From the results discussed above, it was confirmed, by applying the epoxidized vegetable oil ester as the insulating polymer component as in the insulating materials M1 to M7, productivity becomes satisfactory while insulating properties, heat resistance and mechanically physical properties become satisfactory in the insulating composition, as compared with applying mere epoxidized vegetable oil.

Additionally, the filler can be blended in an amount within a range which is generally applied in the field of insulating composition (for example, blended as in the insulating materials M1 to M7 in Examples). Accordingly, it will be understood that a sufficient formability can be maintained if the filler is not blended in an excessive amount (for example, blended as in the insulating material M8 in Examples).

The kinds and the blending amount of the hardener are suitably set according to the aimed insulating composition, in which it was confirmed that the results similar to those in the insulating materials M1 to M7 could be obtained by blending polyphenol in an amount within a range of 0.5 to 2.0 times (preferably 0.8 to 1.5 times) relative to the stoichiometric quantity ratio, to 100 phr of the epoxidized vegetable oil ester. Additionally, the kinds and blending amount of the hardening accelerator is similarly suitably set, in which it was confirmed that the results similar to those in the insulating materials M1 to M7 could be obtained also in case of blending imidazole in an amount within a range of 0.1 to 30 phr (preferably 0.2 to 15 phr) to 100 phr of the epoxidized vegetable oil ester.

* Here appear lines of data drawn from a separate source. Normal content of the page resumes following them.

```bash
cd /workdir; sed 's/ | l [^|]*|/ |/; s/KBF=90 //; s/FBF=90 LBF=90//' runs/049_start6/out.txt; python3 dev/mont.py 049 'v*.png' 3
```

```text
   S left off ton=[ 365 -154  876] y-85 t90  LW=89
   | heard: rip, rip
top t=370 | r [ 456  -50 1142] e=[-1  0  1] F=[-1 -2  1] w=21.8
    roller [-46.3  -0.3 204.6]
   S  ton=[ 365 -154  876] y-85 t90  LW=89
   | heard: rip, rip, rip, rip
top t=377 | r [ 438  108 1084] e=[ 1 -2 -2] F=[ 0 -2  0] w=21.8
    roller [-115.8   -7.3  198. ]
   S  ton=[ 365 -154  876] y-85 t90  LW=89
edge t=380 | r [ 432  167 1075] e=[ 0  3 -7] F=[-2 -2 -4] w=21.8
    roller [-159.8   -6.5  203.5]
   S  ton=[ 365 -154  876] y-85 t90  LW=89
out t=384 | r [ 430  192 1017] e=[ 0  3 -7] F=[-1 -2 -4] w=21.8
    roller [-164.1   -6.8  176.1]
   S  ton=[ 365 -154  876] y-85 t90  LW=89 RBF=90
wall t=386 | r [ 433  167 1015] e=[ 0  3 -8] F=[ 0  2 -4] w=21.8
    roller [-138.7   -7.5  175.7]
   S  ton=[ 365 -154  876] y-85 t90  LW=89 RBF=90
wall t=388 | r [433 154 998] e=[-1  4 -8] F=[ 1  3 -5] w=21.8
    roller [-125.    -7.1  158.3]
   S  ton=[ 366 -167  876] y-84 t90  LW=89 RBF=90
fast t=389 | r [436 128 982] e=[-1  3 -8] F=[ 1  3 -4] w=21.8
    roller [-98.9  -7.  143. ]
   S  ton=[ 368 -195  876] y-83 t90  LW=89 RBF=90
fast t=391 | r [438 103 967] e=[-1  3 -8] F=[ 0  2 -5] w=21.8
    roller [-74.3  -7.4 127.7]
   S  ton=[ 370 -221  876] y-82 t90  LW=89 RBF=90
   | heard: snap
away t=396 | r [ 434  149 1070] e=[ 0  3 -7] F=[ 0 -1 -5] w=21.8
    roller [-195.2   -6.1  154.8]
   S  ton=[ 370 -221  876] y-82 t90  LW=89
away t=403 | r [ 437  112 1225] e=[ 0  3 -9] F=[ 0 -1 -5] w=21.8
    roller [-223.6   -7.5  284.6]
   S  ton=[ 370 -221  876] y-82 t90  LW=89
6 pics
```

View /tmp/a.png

As discussed above, concerning the present invention, while discussion has been made in detail on specific examples, it is apparent by the skilled in the art that various changes and modifications may be made without departing from the spirit of the technical idea of the present invention. Additionally, it is a matter of course that such changes and modifications belong to the scope of the accompanying claims.

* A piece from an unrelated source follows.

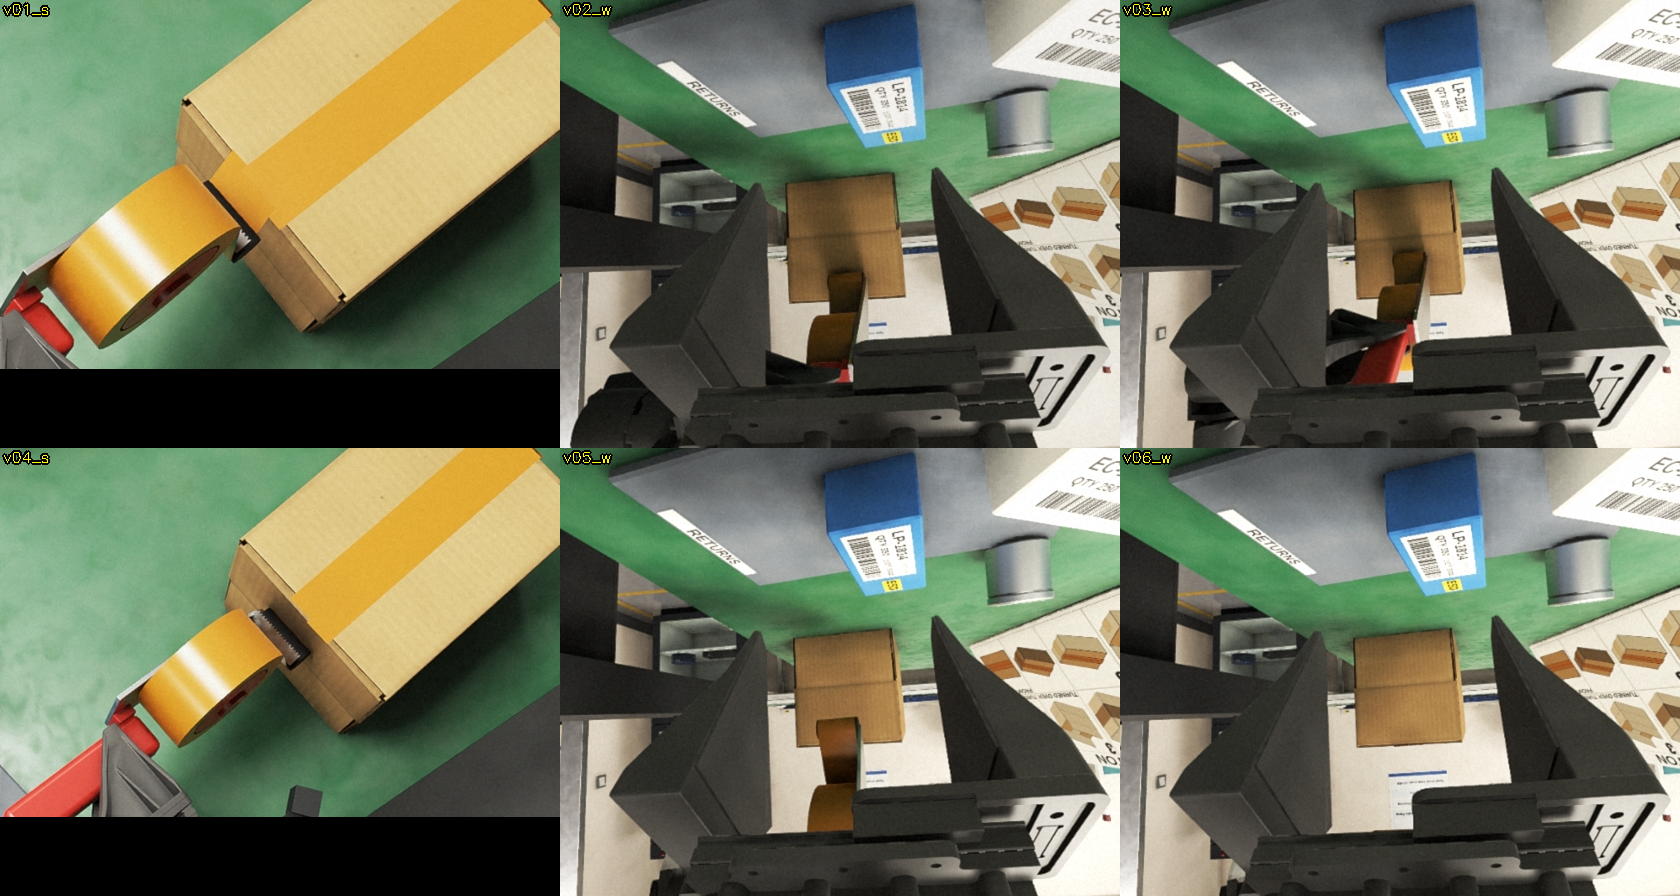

For example, the mixing conditions, hardening conditions and the like of the insulating material are suitably set according to the kinds and blending amounts of the epoxidized vegetable oil ester and a variety of components (the hardening agent, hardening accelerator, filler and the like), in which they are not limited to the contents shown in the Examples. Additionally, it is apparent that effects similar to those shown in the Examples can be obtained even in cases where a variety of additives (for example, components other than those in the Examples) are suitably blended within a range where the characteristics of the aimed insulating composition cannot be degraded, in addition to the above-mentioned epoxidized vegetable oil ester, hardening agent, hardening accelerator and filler.

Claims

1. An insulating polymer material composition which is obtained by three-dimensionally crosslinking an insulating material including at least an insulating polymer component under heating and used for an insulting constitution of a voltage equipment,

characterized in that the insulating polymer component is epoxidized vegetable oil ester.

2. An insulating polymer material composition as claimed in claim 1, characterized in that the epoxidized vegetable oil ester is epoxidized linseed oil.

3. An insulating polymer material composition as claimed in claim 1, characterized in that a hardening agent including polyphenol is blended in the insulating material.

4. An insulating polymer material composition as claimed in claim 3, characterized in that the hardening agent is phenol resin.

5. An insulating polymer material composition as claimed in claim 3, characterized in that the hardening agent is blended in an amount within a range of 0.5 to 2.0 times relative to a stoichiometric quantity ratio according to an epoxy equivalent which is calculated from an oxirane concentration of the epoxidized vegetable oil ester.

6. An insulating polymer material composition as claimed in claim 1, characterized in that imidazole is blended as a hardening accelerator in an amount within a range of 0.1 to 30 parts by weight relative to 100 parts by weight of the epoxidized vegetable oil ester, in the insulating material.